Члены Комитета и сестры милосердия Крестовоздвиженской общины перед отправкой на Дальний Восток
Тем же порядком мы проехали пять ночлегов, но на место Перекопа наш транспорт был остановлен в Армянском Базаре — пять верст не доезжая до Перекопа. Больные кое-как были размещены по нетопленым домам, и городничий объявил, что для сестер нет квартиры, но унтер-офицер распорядился иначе, и нам отвели хорошенький армянский домик — чисто, тепло. Одно было грустно и тяжело: больным нет ужина, а за неимением котлов мы не могли напоить их ни кофеем, ни чаем; одним небольшим самоваром не напоишь двухсот человек.

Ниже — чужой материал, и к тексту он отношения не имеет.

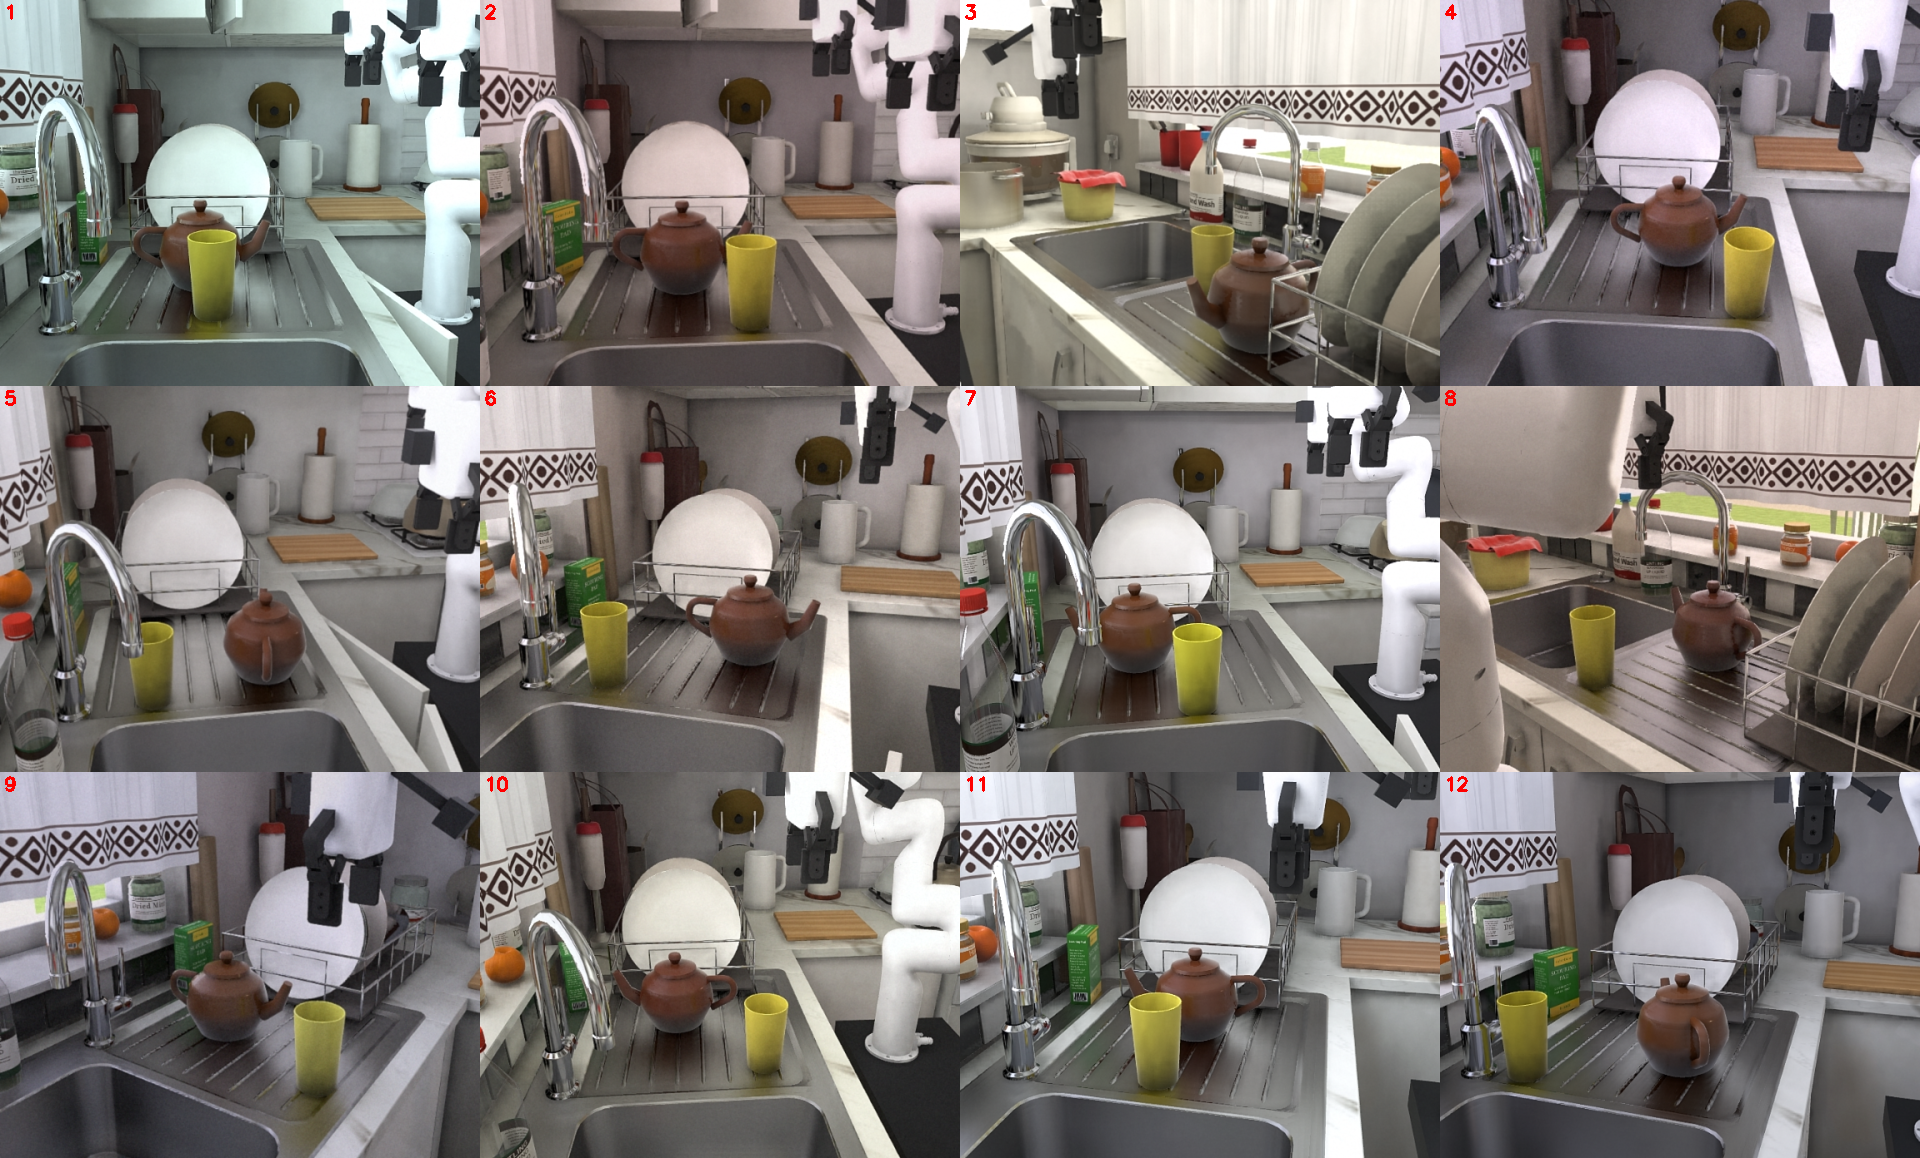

Утром я поехала в Перекоп в контору хлопотать, чтобы больным прислали водки и устроили обед; видела там и коменданта; а потом явилась прямо к генералу Богушевскому: спросить, когда пойдет транспорт, и хлопотать, чтобы оставили полушубки и покрышки на телегах. Сначала он был очень нелюбезен, но потом, когда пришла его жена и, узнав, кто я, сказала, что знает все мое семейство, и тогда оба стали очень любезны. Она говорила, что ее сестра ей писала, что я тут, и она очень желала меня видеть. Я была очень рада, что могла подробно ему рассказать о несчастном положении транспорта в Армянском Базаре. Они могут сказать в извинение то, что на место 2000 человек, которых они могли бы поместить, у них 5000! Но я все надеялась, что хоть что-нибудь да сделают, хоть котлы и солома будут.
Купив все, что нужно для продолжения нашего пути и нам, и лошадям, мы поехали обедать к сестрам, и, совсем приготовившись, ждали, когда мимо нас пойдет транспорт, чтобы присоединиться к нему. Выехали мы только в половине шестого; совсем уже смеркалось, только новый месяц едва светил сквозь густые тучи, а потом стало совершенно темно. Мы тащились нога за ногу — переход 27 верст — и приехали во втором часу ночи. Разумеется, тут не до ужина.
Только утром огляделись, где мы находимся. Большое село Чаплинка, 300 домов, малороссийские чистенькие беленькие хатки, просторно, широкие лавки. Больные очень довольны, что они в христианских домах, да и хозяева дают им и то, и другое; разговаривать можно; печки теплые, солома есть.
Если не было ужина, зато обед рано готов, порции говядины большие, водка хорошая; но мы все-таки поили их чаем, кофеем, а тех, которые слабы, — красным вином. Хотя все это делается в одно время, но есть такие проворные молодцы, что успевают всего напиться, да еще подвернуться, когда я раздаю крестики да рубашки. А мы очень смотрим, чтобы два раза не поить одного, хотя наш транспорт и небольшой, но все же 370 человек — ведь это целая деревня.